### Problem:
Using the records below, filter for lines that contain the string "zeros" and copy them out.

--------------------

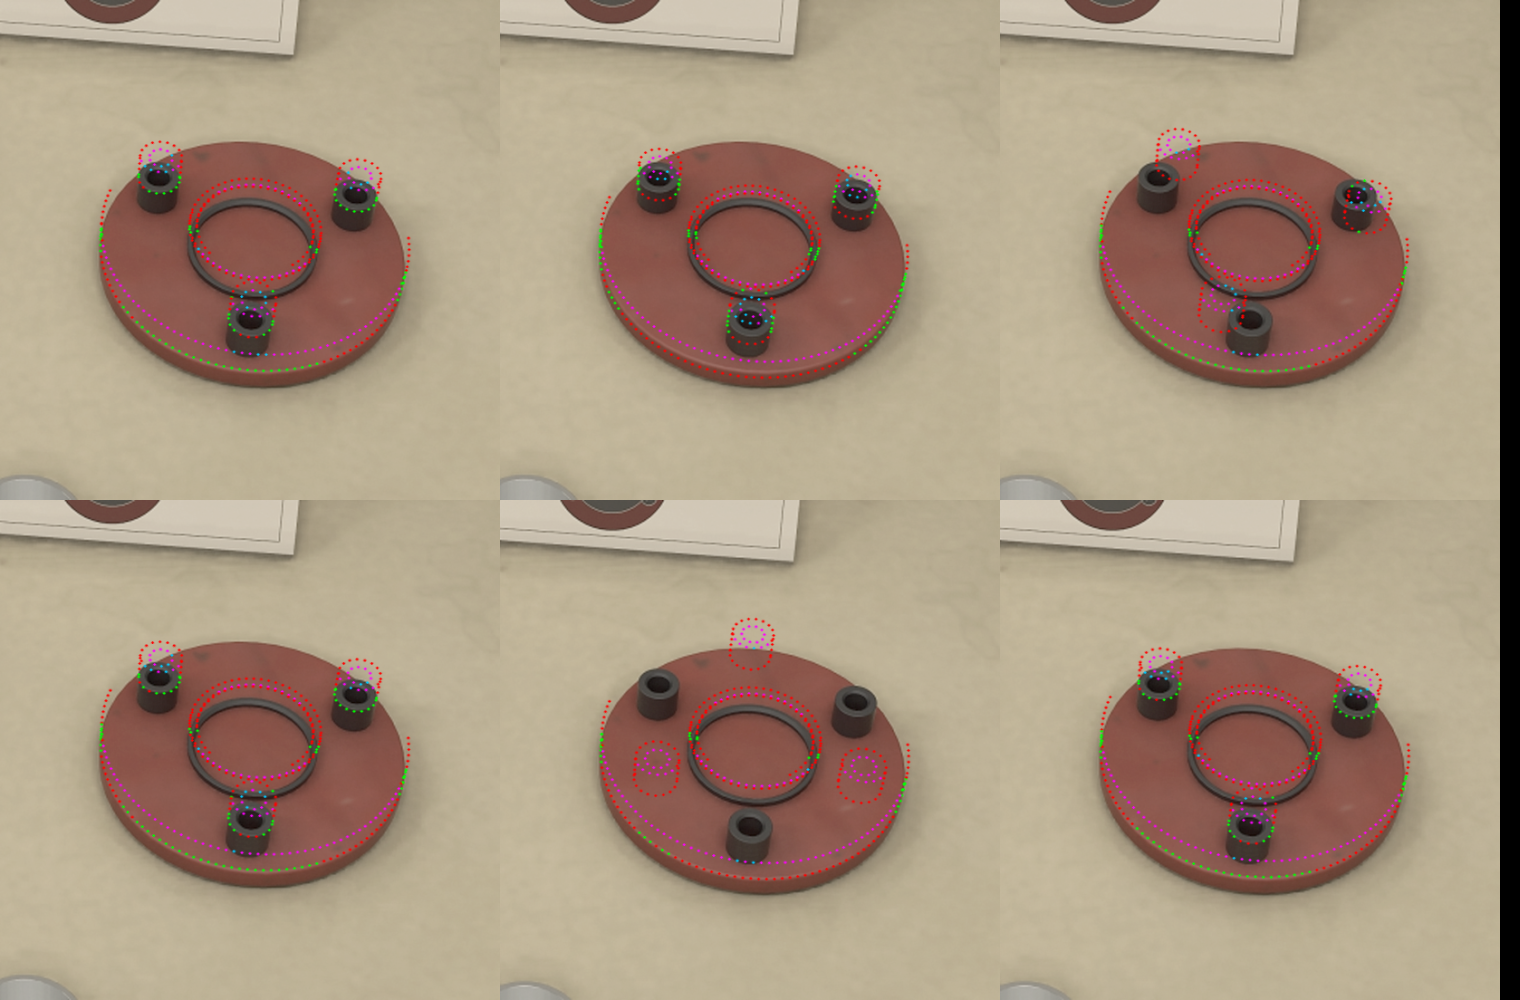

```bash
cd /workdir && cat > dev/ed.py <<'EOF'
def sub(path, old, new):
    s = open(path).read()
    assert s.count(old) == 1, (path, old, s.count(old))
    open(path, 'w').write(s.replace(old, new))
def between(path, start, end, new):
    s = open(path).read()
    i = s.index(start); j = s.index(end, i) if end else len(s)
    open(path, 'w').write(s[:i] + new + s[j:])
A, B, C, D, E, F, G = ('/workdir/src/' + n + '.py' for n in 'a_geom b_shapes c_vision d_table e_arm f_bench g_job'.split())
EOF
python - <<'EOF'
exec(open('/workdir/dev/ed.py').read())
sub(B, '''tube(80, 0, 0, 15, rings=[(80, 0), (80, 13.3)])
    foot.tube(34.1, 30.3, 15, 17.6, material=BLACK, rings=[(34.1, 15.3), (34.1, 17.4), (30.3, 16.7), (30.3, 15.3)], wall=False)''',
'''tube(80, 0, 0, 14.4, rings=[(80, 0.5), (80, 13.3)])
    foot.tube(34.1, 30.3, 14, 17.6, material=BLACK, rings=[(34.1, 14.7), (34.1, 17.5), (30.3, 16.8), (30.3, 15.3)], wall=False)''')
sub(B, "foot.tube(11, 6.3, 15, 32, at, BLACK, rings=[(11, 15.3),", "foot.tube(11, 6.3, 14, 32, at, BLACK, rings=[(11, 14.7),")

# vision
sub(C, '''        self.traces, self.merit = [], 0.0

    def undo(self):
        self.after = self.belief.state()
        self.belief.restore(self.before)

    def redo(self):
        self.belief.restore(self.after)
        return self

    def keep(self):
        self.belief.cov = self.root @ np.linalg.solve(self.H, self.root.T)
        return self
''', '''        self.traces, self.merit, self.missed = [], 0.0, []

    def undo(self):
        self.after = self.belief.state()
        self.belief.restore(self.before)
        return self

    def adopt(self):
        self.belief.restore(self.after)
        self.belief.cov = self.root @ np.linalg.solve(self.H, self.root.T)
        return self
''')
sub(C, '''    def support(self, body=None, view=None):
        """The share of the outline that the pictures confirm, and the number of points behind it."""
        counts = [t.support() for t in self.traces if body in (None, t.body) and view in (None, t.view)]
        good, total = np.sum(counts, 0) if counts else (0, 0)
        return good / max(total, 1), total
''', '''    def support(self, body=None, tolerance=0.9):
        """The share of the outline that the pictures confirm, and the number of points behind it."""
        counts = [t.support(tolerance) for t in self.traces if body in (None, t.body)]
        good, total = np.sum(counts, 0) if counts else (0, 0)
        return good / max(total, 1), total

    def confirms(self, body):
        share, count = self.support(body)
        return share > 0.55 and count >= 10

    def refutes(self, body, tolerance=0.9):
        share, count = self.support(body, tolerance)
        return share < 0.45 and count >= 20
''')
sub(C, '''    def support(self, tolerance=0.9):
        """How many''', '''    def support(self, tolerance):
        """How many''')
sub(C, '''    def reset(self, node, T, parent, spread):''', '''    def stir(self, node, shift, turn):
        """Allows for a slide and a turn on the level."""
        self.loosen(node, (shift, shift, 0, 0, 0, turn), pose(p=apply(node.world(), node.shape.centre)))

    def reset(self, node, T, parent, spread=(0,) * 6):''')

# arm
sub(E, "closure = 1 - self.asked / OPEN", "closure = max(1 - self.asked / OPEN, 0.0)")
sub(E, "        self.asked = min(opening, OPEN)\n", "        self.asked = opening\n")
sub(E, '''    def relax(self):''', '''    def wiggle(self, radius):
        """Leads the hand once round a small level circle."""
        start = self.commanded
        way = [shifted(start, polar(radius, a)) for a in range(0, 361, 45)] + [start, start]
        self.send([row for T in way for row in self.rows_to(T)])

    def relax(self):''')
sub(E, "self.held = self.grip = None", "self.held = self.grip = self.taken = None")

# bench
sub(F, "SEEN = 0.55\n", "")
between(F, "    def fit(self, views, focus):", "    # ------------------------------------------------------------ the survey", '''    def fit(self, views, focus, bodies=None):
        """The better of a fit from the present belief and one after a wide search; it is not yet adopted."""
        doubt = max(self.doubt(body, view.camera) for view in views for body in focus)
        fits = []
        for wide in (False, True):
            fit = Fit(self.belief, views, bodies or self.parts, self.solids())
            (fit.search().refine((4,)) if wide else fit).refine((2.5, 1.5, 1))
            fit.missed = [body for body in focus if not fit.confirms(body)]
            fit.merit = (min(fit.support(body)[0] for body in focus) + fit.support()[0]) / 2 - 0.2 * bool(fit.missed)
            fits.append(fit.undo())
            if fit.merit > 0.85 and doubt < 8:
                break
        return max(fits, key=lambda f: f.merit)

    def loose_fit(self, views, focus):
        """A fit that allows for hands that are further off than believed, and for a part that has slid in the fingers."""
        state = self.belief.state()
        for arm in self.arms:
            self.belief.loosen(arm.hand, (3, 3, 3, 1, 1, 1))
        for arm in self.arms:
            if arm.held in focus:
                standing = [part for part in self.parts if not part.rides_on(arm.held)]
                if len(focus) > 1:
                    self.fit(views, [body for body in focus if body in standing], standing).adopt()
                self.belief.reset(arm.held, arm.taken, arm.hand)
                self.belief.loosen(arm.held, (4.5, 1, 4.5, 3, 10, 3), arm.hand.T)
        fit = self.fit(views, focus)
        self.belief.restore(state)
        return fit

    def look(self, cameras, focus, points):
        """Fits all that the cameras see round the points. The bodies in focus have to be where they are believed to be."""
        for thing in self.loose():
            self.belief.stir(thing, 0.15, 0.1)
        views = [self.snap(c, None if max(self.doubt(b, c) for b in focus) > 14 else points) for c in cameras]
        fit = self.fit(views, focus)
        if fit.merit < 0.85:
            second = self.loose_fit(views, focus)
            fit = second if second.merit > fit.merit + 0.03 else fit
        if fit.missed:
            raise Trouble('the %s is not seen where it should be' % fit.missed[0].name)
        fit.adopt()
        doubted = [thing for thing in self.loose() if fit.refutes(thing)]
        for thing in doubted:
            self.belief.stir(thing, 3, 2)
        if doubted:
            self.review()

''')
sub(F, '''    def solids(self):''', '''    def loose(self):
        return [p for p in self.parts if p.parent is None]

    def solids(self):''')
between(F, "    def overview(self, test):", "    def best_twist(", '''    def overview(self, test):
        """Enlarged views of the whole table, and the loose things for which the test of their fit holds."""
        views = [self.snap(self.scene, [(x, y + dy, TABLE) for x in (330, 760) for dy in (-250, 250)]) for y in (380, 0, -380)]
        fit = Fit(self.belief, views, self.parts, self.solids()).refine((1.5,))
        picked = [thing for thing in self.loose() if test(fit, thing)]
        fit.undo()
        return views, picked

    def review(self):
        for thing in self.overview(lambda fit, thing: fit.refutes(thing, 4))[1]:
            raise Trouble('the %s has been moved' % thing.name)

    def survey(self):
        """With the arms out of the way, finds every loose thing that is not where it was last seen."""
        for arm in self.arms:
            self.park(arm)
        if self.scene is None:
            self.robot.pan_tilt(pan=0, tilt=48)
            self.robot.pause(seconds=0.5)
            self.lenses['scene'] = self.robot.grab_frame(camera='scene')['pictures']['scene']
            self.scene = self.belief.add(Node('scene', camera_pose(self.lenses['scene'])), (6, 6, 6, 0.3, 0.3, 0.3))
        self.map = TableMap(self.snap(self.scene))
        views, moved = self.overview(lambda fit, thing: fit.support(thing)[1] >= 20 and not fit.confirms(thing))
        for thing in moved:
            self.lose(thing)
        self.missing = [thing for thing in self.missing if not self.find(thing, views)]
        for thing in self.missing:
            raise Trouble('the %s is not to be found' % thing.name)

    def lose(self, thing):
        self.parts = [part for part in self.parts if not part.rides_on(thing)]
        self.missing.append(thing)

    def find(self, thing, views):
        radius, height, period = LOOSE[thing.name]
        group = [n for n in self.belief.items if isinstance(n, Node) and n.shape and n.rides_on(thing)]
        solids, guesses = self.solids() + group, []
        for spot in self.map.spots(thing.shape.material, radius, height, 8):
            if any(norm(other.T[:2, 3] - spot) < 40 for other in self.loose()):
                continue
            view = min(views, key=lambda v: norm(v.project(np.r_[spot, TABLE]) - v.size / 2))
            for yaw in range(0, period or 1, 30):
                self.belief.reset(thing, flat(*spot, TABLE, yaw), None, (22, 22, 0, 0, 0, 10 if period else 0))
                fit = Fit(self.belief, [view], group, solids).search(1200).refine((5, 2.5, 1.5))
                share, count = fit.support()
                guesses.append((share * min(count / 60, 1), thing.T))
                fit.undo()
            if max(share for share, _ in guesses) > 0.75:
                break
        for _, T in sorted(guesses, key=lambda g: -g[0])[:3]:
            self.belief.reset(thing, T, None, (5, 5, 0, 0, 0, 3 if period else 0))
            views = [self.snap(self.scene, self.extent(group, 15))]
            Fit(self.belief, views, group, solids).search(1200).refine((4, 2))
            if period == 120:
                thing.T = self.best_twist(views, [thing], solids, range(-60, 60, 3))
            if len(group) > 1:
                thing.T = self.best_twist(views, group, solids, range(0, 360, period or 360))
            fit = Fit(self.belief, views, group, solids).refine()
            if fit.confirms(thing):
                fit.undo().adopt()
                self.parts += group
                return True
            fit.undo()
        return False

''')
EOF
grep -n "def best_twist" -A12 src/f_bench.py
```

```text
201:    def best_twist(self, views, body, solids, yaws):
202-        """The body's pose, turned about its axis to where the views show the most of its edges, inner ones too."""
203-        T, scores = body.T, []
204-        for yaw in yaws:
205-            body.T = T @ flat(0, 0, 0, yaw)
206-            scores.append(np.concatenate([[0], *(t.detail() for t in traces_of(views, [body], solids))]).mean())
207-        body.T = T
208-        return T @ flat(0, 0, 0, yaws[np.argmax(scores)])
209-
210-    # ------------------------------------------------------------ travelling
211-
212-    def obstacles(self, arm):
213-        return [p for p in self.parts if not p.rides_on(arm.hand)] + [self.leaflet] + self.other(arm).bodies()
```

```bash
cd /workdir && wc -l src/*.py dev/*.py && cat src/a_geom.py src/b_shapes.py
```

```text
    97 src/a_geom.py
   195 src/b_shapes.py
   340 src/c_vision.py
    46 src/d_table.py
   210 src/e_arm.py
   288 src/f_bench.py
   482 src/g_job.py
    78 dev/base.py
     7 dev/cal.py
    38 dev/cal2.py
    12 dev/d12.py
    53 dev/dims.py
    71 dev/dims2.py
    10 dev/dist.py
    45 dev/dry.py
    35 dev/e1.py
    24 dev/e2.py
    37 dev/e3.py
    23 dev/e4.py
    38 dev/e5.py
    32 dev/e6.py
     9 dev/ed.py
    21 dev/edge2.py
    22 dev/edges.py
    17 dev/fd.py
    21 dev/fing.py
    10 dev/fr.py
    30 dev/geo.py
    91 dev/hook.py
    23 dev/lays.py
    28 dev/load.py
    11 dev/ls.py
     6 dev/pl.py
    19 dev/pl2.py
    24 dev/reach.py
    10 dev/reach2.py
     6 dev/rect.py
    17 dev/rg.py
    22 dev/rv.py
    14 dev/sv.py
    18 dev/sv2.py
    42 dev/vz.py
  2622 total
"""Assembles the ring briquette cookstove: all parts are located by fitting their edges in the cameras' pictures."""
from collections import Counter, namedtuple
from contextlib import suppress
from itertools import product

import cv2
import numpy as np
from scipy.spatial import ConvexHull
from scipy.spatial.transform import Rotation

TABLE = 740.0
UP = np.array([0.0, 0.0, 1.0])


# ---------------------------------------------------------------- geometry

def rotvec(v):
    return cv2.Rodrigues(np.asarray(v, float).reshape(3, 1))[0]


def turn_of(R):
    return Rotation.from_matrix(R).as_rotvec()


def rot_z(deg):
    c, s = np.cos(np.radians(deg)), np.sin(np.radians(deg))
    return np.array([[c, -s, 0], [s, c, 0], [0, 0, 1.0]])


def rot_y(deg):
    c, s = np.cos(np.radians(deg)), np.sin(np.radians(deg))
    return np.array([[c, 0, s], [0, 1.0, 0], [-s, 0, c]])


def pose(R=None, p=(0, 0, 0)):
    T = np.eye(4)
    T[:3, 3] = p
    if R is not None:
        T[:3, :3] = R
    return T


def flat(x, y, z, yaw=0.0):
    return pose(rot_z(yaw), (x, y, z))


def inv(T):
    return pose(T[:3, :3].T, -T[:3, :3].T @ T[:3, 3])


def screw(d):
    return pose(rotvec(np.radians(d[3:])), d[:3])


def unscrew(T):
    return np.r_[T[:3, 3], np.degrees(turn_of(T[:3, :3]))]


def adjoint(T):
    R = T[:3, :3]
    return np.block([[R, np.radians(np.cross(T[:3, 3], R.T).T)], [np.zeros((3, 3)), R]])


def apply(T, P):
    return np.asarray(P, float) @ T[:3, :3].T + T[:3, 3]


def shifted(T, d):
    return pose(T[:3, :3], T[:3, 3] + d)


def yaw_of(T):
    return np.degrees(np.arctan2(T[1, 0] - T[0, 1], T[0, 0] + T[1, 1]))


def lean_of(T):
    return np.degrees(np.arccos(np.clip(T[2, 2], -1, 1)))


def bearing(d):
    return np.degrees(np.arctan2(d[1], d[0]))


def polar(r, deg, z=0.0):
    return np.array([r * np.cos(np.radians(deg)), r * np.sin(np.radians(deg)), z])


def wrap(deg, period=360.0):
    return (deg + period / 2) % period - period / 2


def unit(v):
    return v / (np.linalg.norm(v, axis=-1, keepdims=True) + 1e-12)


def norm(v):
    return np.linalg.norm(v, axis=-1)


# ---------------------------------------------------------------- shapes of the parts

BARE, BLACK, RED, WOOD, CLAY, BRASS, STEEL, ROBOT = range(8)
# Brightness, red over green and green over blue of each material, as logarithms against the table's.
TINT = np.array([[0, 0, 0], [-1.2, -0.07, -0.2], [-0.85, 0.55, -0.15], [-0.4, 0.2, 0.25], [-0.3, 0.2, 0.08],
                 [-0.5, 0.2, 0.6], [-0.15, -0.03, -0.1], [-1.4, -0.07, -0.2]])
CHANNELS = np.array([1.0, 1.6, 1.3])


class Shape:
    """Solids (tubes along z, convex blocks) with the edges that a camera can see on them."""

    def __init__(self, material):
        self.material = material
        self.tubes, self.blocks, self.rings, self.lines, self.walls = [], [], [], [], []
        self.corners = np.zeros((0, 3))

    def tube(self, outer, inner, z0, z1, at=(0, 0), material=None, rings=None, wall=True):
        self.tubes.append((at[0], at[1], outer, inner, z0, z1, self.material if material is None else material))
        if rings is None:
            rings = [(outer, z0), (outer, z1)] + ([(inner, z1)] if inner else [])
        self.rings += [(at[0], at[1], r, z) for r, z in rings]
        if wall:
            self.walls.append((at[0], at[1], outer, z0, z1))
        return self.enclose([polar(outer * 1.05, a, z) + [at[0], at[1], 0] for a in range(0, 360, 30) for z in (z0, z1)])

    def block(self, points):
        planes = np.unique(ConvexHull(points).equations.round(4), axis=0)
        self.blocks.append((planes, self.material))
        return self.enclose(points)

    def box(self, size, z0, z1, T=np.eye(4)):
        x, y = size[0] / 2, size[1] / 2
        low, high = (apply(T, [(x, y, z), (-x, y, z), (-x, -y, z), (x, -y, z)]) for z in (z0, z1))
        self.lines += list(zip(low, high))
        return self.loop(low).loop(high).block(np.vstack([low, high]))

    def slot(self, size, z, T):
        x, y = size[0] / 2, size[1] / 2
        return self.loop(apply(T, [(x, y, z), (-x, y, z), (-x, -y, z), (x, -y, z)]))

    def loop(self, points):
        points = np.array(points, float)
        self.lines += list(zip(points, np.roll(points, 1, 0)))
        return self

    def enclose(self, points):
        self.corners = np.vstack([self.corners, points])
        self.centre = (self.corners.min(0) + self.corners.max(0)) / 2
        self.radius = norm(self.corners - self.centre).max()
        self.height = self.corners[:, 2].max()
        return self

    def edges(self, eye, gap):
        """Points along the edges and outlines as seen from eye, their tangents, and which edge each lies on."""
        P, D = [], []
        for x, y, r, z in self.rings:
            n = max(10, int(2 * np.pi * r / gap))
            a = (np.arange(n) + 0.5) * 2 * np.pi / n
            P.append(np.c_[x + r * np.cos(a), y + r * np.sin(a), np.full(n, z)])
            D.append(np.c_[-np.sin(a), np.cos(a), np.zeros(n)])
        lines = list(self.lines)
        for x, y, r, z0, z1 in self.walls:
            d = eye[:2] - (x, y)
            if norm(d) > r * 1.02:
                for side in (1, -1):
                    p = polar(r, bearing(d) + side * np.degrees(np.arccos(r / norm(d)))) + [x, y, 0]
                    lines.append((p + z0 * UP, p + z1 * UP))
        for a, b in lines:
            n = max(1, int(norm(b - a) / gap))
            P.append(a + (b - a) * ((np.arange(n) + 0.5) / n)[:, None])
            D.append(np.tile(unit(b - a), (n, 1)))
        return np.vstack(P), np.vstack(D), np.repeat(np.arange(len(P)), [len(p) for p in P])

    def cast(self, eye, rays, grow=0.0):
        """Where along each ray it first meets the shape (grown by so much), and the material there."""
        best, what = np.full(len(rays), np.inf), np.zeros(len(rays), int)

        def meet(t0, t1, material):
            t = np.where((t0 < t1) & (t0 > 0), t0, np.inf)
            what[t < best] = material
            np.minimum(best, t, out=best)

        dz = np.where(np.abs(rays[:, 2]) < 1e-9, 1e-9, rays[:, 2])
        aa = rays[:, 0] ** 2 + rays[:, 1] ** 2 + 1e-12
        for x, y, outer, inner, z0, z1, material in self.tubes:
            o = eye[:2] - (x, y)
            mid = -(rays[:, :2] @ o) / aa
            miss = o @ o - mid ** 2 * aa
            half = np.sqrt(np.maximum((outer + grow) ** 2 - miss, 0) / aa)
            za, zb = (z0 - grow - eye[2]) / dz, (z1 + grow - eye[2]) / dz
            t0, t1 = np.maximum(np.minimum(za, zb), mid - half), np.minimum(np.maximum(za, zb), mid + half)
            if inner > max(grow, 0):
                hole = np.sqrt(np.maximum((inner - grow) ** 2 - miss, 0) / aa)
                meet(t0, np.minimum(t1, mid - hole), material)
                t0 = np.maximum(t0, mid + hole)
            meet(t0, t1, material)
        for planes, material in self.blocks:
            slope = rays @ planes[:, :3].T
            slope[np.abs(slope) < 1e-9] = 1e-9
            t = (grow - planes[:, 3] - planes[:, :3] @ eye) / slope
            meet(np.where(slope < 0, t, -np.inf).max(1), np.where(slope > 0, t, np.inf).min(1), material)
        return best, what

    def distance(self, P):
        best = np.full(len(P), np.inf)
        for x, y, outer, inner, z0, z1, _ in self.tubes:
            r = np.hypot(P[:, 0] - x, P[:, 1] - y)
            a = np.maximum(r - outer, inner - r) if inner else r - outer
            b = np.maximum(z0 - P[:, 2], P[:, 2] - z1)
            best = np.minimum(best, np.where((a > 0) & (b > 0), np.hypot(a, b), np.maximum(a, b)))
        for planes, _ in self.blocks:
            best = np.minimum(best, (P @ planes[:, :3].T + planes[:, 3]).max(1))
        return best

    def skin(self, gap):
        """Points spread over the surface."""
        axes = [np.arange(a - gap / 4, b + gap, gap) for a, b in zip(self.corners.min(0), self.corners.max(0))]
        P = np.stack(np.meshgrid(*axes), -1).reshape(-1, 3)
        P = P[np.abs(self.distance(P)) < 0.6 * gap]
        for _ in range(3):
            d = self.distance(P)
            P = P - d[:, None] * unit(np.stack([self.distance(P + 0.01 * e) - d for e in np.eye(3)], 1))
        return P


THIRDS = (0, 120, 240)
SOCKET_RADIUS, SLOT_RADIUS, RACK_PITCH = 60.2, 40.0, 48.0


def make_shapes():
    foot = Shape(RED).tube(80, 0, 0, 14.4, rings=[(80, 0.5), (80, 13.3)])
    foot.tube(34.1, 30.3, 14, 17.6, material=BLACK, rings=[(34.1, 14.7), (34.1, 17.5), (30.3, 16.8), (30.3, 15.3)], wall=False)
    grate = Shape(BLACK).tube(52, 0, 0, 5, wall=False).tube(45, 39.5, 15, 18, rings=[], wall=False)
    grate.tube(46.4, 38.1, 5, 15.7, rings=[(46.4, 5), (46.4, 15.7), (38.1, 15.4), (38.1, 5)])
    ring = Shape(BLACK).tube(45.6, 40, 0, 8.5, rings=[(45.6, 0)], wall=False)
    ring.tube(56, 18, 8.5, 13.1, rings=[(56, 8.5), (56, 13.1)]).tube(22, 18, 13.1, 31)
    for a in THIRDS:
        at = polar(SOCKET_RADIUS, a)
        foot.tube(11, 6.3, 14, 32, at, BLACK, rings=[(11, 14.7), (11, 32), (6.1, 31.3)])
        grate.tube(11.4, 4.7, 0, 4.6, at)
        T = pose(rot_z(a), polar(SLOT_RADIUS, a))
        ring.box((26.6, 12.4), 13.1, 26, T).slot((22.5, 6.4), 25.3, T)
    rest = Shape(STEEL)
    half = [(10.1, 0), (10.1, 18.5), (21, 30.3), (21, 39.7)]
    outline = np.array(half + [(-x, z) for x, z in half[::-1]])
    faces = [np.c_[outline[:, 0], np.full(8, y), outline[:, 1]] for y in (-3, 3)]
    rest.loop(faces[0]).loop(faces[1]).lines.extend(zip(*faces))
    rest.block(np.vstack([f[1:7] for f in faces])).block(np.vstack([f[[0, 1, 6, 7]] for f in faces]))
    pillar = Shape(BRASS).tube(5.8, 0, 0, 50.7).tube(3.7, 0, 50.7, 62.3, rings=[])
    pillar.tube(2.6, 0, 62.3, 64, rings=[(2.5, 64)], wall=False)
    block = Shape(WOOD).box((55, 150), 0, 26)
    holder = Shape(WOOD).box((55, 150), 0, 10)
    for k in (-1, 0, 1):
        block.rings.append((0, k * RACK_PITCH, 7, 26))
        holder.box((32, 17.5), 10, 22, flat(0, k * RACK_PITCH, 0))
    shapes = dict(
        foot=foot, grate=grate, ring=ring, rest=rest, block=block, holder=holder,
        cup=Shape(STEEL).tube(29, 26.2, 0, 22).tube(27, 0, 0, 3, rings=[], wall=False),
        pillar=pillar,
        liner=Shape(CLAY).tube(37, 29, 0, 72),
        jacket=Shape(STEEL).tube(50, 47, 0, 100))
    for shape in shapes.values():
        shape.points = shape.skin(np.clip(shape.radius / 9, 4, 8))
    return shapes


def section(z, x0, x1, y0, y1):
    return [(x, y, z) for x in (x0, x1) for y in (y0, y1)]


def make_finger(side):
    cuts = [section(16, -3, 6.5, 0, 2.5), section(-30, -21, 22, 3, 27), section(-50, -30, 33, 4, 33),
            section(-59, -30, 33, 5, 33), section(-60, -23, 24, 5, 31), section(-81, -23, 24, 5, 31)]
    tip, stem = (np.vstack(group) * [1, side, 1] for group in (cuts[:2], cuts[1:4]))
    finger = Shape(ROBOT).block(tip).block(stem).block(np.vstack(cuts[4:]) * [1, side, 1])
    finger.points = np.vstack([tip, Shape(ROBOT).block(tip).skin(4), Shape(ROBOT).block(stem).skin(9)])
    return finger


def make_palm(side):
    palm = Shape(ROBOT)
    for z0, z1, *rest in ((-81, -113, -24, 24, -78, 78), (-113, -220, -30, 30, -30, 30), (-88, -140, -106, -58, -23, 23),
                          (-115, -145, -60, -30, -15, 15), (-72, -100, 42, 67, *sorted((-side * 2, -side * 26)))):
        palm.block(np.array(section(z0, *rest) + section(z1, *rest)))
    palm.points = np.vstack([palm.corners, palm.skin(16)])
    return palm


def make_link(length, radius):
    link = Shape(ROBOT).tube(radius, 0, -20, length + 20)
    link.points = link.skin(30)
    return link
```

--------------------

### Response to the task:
    return np.block([[R, np.radians(np.cross(T[:3, 3], R.T).T)], [np.zeros((3, 3)), R]])
        self.corners = np.zeros((0, 3))
            D.append(np.c_[-np.sin(a), np.cos(a), np.zeros(n)])
        best, what = np.full(len(rays), np.inf), np.zeros(len(rays), int)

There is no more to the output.